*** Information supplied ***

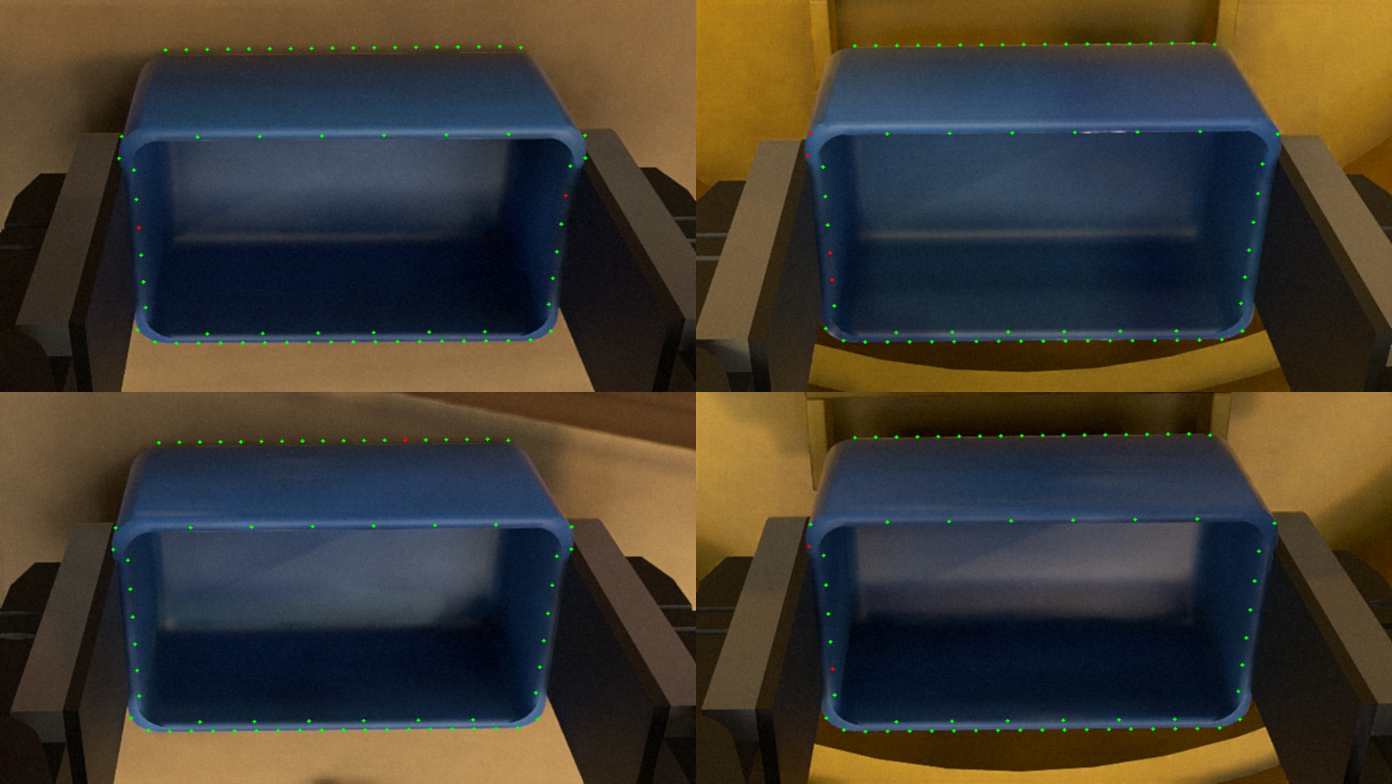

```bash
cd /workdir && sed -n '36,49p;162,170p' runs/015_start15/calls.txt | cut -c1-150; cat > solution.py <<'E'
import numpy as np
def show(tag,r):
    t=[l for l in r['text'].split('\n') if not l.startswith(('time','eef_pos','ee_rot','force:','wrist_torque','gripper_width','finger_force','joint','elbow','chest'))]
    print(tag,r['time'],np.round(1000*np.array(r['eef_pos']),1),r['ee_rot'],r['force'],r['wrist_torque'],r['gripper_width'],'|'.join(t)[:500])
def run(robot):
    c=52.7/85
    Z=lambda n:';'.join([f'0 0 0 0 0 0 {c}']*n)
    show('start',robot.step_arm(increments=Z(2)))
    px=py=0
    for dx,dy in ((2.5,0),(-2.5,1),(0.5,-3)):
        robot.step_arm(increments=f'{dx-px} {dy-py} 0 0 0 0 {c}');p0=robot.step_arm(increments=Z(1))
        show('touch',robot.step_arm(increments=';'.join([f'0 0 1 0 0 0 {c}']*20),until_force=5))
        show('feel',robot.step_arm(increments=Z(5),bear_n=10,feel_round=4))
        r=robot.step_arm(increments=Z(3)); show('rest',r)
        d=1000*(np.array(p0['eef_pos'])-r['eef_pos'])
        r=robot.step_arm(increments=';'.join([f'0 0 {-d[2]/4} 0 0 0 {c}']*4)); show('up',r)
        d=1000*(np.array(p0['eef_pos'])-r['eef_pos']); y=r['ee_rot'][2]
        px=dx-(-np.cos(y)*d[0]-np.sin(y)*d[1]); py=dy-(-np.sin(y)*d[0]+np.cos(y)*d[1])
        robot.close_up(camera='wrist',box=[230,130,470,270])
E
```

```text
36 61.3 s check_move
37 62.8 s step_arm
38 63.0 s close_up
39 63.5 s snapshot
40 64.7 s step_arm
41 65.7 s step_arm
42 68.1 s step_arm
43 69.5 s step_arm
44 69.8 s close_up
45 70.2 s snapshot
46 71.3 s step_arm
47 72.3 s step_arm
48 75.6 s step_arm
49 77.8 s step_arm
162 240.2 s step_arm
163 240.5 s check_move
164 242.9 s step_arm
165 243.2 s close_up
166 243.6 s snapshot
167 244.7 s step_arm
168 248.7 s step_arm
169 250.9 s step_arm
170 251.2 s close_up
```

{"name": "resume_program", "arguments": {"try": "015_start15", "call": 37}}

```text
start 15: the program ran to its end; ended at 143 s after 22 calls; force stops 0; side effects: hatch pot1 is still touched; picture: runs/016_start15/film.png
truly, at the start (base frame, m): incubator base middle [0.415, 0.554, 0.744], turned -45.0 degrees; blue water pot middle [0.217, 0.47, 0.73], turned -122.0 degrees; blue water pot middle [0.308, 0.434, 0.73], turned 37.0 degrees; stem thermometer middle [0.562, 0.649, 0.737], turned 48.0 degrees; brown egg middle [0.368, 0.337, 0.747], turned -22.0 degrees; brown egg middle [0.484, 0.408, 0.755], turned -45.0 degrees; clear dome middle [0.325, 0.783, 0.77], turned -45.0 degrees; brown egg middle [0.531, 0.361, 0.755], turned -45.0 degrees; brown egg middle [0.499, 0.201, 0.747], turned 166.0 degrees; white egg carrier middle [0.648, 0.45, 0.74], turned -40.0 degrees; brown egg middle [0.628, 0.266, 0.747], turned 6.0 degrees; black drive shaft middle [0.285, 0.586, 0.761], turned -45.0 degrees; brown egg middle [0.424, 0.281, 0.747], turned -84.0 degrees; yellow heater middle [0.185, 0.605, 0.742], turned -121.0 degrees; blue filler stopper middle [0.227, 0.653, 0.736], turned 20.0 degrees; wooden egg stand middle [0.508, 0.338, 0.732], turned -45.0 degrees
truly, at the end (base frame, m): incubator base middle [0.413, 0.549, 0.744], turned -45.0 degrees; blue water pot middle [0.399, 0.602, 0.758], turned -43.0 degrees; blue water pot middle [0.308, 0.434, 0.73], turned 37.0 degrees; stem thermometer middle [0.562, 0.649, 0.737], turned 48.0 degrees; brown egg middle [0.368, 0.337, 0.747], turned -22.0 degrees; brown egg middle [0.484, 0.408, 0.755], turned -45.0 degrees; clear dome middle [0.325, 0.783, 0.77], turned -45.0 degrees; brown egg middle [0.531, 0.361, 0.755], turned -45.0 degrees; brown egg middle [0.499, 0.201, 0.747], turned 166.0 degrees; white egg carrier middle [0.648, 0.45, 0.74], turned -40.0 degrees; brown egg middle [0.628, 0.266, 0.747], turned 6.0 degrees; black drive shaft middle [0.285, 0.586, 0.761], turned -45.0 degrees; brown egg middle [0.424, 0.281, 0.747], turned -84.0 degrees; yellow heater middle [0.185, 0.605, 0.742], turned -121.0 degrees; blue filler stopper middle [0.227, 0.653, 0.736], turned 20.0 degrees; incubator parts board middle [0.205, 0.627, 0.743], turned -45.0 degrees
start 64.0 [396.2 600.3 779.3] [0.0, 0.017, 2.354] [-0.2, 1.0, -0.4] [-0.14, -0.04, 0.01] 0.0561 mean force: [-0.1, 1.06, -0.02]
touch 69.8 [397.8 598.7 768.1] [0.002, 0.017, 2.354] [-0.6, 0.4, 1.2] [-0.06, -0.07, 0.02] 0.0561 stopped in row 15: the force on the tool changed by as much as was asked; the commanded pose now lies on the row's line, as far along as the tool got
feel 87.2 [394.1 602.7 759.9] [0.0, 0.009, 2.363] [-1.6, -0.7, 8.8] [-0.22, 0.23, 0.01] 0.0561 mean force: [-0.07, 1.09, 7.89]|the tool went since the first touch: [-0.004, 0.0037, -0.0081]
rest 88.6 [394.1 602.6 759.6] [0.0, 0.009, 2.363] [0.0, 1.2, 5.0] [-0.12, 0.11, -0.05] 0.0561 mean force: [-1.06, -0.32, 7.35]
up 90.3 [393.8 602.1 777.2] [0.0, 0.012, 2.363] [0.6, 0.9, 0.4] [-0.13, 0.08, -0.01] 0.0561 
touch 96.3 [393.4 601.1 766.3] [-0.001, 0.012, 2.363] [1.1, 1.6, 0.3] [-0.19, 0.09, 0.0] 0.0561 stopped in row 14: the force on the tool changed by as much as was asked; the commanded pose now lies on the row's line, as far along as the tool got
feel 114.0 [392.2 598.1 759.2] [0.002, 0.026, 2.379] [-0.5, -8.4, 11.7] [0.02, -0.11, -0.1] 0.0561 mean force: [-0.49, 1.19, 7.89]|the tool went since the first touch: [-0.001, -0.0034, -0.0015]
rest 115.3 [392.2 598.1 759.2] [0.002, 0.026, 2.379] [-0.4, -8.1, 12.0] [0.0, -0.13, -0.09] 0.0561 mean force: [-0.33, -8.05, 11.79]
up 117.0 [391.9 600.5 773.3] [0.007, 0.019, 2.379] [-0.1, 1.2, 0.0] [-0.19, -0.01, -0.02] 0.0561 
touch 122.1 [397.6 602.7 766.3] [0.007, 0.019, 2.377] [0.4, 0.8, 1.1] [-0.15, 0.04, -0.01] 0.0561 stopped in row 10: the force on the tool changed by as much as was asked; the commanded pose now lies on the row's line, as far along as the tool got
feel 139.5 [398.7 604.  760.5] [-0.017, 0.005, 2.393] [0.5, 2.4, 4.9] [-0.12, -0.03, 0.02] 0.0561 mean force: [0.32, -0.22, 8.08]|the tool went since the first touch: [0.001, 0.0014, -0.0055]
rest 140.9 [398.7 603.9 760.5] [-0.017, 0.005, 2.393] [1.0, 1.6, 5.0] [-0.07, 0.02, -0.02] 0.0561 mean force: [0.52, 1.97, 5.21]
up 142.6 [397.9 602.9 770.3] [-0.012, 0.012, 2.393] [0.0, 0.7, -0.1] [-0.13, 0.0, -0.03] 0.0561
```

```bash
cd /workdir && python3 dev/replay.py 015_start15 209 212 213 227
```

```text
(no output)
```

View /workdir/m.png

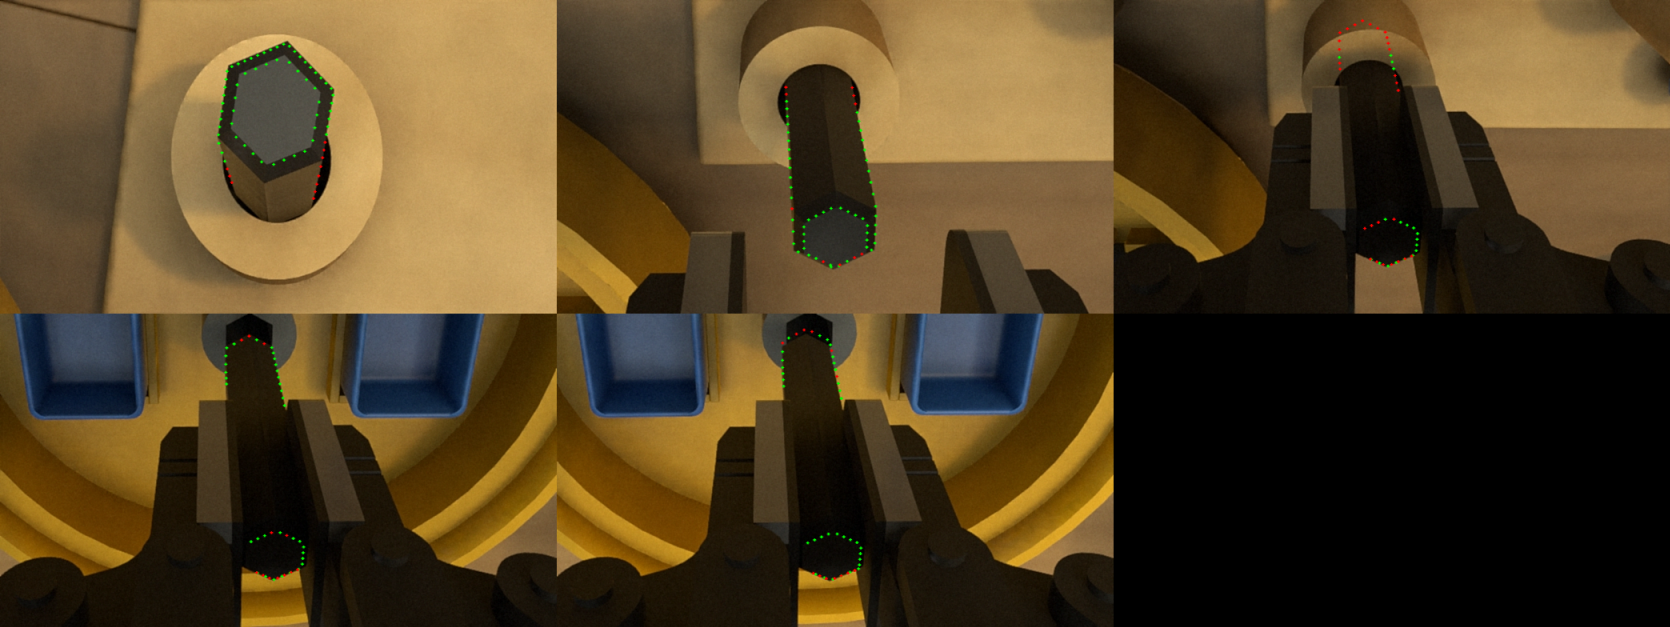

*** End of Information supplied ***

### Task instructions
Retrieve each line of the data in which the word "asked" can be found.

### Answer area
touch 69.8 [397.8 598.7 768.1] [0.002, 0.017, 2.354] [-0.6, 0.4, 1.2] [-0.06, -0.07, 0.02] 0.0561 stopped in row 15: the force on the tool changed by as much as was asked; the commanded pose now lies on the row's line, as far along as the tool got
touch 96.3 [393.4 601.1 766.3] [-0.001, 0.012, 2.363] [1.1, 1.6, 0.3] [-0.19, 0.09, 0.0] 0.0561 stopped in row 14: the force on the tool changed by as much as was asked; the commanded pose now lies on the row's line, as far along as the tool got
touch 122.1 [397.6 602.7 766.3] [0.007, 0.019, 2.377] [0.4, 0.8, 1.1] [-0.15, 0.04, -0.01] 0.0561 stopped in row 10: the force on the tool changed by as much as was asked; the commanded pose now lies on the row's line, as far along as the tool got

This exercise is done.